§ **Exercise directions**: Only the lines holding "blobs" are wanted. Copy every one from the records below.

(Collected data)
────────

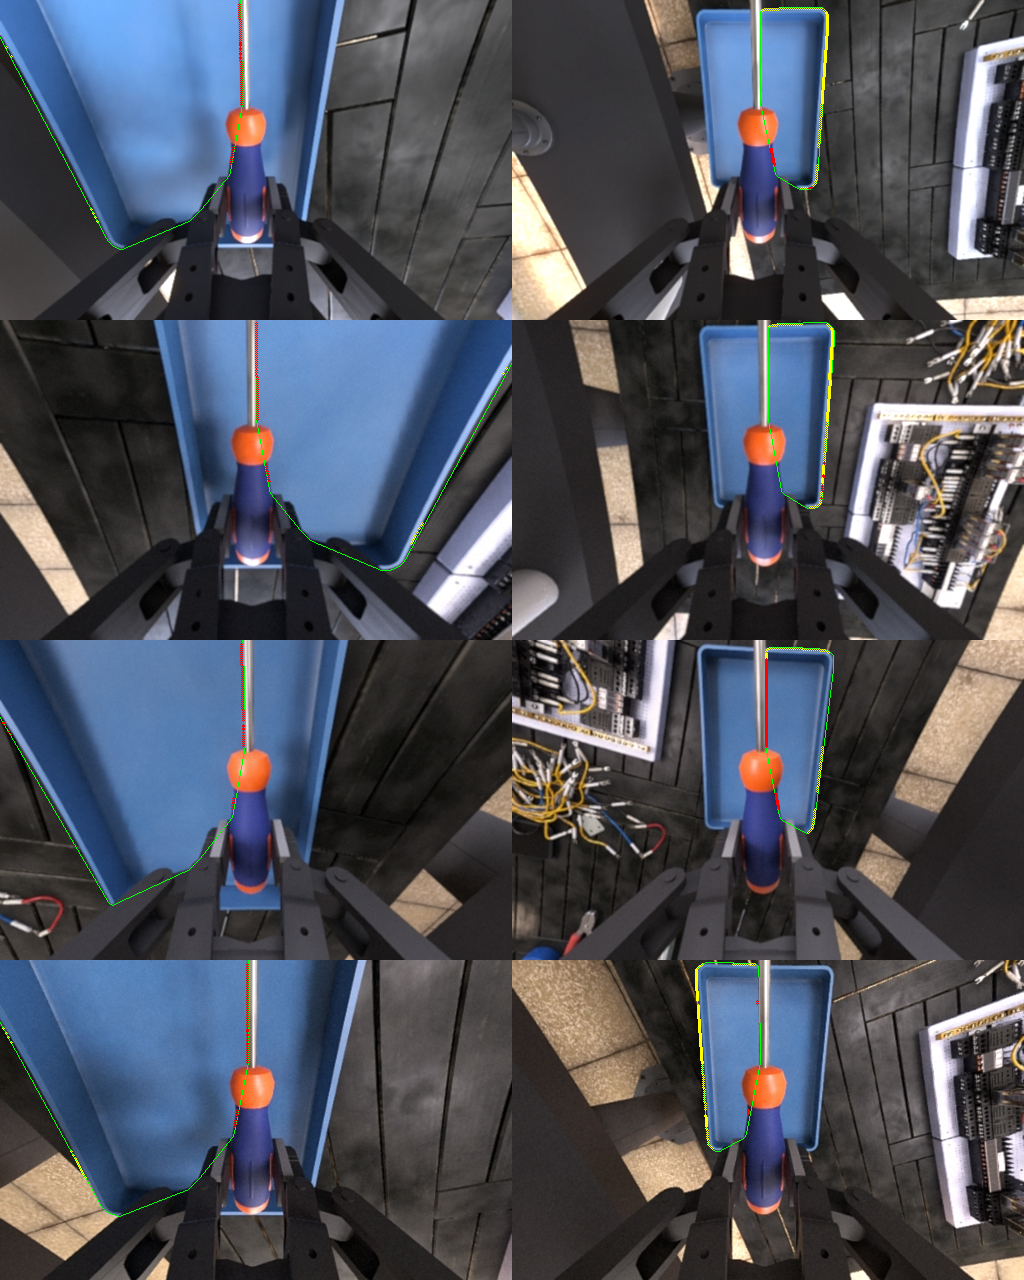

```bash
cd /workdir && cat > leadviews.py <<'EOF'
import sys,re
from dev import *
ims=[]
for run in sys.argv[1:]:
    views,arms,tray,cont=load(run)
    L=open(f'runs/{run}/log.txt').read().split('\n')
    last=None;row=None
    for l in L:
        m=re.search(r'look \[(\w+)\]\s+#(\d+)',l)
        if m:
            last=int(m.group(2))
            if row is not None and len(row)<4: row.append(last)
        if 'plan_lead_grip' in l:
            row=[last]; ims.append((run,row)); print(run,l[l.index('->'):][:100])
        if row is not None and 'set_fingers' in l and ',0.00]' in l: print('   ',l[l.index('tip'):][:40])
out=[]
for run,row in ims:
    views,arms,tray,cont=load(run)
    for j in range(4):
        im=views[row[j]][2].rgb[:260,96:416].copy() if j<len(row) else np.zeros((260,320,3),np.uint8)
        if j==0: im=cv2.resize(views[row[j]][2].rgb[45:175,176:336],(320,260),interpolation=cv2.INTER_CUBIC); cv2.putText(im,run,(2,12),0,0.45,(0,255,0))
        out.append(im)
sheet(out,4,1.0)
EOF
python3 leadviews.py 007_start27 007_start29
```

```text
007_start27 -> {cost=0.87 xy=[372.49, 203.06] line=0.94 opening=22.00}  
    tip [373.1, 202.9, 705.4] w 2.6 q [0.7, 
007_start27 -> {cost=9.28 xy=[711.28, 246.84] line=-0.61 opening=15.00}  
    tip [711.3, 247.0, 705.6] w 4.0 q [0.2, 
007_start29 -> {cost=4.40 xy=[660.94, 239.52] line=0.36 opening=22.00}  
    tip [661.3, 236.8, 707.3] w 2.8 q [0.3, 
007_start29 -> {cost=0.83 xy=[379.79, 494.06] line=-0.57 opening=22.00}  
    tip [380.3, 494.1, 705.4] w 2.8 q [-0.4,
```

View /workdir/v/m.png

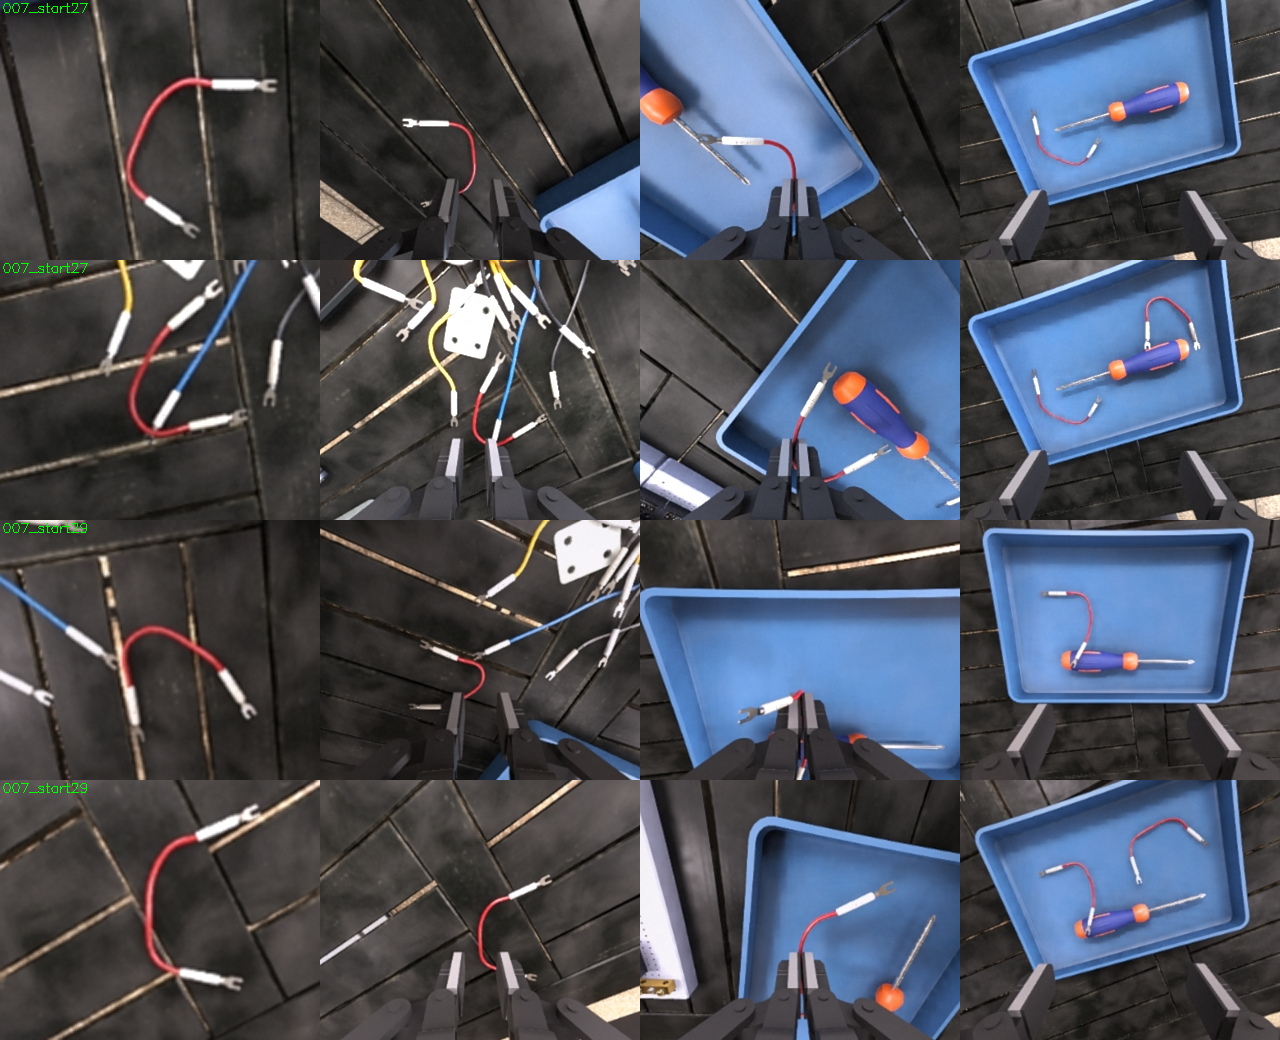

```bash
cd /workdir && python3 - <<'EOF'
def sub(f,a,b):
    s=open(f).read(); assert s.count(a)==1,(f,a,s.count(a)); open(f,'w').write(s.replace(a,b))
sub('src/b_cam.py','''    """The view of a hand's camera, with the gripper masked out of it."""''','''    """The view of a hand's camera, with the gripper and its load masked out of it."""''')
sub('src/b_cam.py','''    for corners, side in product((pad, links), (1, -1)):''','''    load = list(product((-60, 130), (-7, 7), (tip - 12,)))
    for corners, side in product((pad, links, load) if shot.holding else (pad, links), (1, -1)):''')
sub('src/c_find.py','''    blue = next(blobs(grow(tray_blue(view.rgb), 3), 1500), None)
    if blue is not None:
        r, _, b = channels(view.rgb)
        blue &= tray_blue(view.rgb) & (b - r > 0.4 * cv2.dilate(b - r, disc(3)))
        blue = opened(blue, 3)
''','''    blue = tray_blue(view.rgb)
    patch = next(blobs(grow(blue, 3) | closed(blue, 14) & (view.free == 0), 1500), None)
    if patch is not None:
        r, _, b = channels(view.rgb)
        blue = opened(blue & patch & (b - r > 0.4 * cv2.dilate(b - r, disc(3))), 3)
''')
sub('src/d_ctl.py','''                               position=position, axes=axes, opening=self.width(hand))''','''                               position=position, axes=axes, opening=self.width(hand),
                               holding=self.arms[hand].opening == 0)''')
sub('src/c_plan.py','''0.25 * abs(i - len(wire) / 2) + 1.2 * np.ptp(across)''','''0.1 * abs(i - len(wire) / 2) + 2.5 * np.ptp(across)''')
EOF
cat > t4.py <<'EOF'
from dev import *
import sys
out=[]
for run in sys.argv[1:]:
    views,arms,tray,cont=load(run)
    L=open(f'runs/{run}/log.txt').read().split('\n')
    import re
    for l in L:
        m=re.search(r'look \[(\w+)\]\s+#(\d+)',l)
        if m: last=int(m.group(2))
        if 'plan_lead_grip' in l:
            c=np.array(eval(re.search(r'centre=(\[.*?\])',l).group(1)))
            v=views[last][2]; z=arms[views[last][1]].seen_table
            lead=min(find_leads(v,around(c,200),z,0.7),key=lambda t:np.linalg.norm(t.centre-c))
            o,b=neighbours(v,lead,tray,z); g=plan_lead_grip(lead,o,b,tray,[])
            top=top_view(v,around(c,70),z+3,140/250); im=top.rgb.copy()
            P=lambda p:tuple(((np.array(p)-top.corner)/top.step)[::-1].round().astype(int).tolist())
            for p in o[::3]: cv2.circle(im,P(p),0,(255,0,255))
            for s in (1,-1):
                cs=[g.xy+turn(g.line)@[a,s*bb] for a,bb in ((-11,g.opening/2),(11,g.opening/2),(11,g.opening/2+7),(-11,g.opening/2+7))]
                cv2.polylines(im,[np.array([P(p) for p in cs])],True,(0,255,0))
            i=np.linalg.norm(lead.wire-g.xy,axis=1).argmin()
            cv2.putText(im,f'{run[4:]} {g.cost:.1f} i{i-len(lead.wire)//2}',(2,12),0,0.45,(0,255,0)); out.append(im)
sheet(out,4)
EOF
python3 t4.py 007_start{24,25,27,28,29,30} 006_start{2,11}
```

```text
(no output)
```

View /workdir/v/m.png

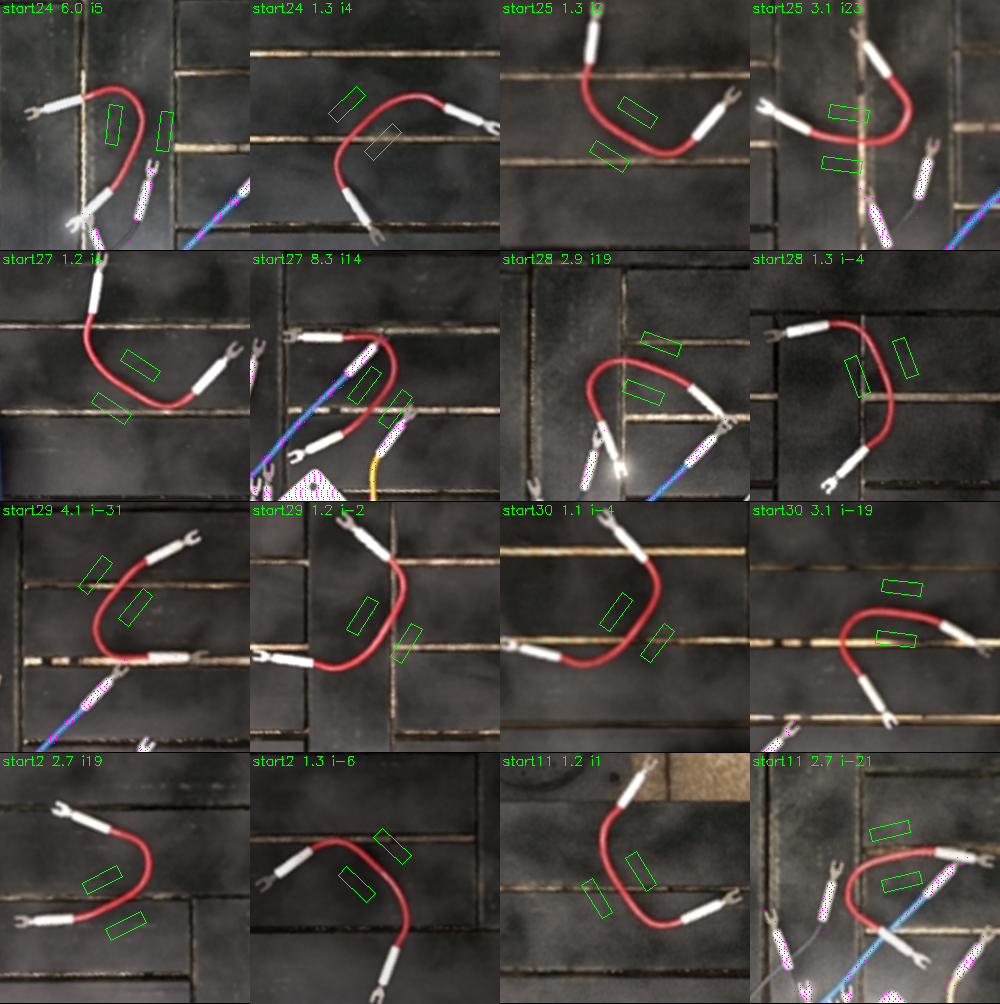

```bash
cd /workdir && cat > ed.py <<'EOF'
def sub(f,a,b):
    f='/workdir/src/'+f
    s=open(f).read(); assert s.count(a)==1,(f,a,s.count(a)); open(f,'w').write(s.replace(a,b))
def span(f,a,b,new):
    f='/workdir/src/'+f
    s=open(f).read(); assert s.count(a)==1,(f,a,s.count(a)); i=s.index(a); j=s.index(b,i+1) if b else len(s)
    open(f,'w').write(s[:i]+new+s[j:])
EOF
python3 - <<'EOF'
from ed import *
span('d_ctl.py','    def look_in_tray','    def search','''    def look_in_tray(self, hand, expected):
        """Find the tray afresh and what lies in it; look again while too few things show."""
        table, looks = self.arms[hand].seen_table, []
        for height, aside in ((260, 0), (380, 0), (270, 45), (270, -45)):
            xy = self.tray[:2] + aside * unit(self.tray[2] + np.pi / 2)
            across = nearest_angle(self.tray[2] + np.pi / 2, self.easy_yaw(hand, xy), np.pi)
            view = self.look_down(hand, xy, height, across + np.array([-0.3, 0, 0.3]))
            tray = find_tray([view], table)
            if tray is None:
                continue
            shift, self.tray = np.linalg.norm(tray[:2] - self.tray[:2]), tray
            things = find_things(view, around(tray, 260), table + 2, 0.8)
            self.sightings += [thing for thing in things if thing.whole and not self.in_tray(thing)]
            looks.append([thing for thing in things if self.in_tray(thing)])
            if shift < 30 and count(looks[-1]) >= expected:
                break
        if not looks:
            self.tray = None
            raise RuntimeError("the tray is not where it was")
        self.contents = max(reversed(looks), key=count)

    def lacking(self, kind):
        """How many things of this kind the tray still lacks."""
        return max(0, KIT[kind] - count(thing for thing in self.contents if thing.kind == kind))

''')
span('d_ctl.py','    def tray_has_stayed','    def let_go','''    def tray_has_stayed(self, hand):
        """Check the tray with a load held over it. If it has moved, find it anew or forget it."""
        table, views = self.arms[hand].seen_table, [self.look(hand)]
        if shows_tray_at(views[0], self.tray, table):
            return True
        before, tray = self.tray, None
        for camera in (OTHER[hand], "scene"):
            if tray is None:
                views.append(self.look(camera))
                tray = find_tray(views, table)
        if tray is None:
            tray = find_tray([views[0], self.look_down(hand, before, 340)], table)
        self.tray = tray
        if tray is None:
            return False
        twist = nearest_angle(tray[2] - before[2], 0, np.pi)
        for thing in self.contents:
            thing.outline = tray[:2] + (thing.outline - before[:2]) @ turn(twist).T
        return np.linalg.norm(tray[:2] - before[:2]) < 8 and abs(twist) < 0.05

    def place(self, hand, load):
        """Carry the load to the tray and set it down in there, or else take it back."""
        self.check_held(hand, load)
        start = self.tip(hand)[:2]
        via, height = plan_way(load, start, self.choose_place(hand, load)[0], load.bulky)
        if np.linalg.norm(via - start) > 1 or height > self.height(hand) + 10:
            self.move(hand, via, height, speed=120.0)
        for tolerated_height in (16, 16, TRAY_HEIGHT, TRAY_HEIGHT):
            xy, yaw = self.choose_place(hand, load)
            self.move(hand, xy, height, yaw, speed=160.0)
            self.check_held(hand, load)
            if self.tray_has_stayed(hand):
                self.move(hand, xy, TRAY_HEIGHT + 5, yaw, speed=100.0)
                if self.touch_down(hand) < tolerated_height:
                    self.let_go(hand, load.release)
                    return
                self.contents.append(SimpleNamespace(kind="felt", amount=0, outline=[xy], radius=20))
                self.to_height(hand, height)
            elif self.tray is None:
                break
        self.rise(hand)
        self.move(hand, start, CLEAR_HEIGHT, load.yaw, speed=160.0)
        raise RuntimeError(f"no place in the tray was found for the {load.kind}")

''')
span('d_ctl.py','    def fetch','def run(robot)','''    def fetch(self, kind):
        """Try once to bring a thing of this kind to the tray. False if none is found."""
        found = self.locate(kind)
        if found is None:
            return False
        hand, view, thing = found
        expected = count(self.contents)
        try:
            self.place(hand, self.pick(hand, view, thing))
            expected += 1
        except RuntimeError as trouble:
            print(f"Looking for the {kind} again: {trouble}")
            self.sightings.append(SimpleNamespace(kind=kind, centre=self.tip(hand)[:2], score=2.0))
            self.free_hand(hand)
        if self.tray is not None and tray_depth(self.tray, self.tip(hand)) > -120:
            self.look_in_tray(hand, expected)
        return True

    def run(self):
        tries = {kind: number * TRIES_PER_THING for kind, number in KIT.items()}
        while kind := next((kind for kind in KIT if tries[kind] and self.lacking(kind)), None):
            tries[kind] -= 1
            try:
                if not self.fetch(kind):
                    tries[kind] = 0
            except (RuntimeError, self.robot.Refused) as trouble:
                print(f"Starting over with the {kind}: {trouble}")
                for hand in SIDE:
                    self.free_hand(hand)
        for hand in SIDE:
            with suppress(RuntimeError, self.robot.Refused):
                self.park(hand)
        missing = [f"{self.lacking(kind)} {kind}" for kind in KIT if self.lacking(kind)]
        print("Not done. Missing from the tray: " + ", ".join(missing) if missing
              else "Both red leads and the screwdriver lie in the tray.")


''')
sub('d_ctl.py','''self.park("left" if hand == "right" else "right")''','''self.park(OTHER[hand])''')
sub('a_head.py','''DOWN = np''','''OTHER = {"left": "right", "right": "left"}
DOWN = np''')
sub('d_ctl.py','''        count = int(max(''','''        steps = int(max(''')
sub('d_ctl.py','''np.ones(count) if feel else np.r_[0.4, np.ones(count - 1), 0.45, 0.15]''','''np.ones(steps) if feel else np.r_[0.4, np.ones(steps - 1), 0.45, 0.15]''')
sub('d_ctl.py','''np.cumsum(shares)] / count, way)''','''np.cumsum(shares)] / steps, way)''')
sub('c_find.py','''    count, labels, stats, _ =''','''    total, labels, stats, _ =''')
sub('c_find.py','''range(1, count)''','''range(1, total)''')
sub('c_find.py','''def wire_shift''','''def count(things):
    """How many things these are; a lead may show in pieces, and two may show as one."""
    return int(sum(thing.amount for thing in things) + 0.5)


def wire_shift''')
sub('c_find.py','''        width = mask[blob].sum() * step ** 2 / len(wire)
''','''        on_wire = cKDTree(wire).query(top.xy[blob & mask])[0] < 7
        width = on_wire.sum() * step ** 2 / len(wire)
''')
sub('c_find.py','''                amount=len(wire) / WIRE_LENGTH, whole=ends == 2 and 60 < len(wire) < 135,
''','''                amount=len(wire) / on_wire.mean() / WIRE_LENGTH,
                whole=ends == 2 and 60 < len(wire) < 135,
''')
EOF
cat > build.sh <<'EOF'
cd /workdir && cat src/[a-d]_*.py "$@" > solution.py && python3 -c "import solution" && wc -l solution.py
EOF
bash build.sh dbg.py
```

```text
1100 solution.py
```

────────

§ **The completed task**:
sub('src/c_find.py','''    blue = next(blobs(grow(tray_blue(view.rgb), 3), 1500), None)
    patch = next(blobs(grow(blue, 3) | closed(blue, 14) & (view.free == 0), 1500), None)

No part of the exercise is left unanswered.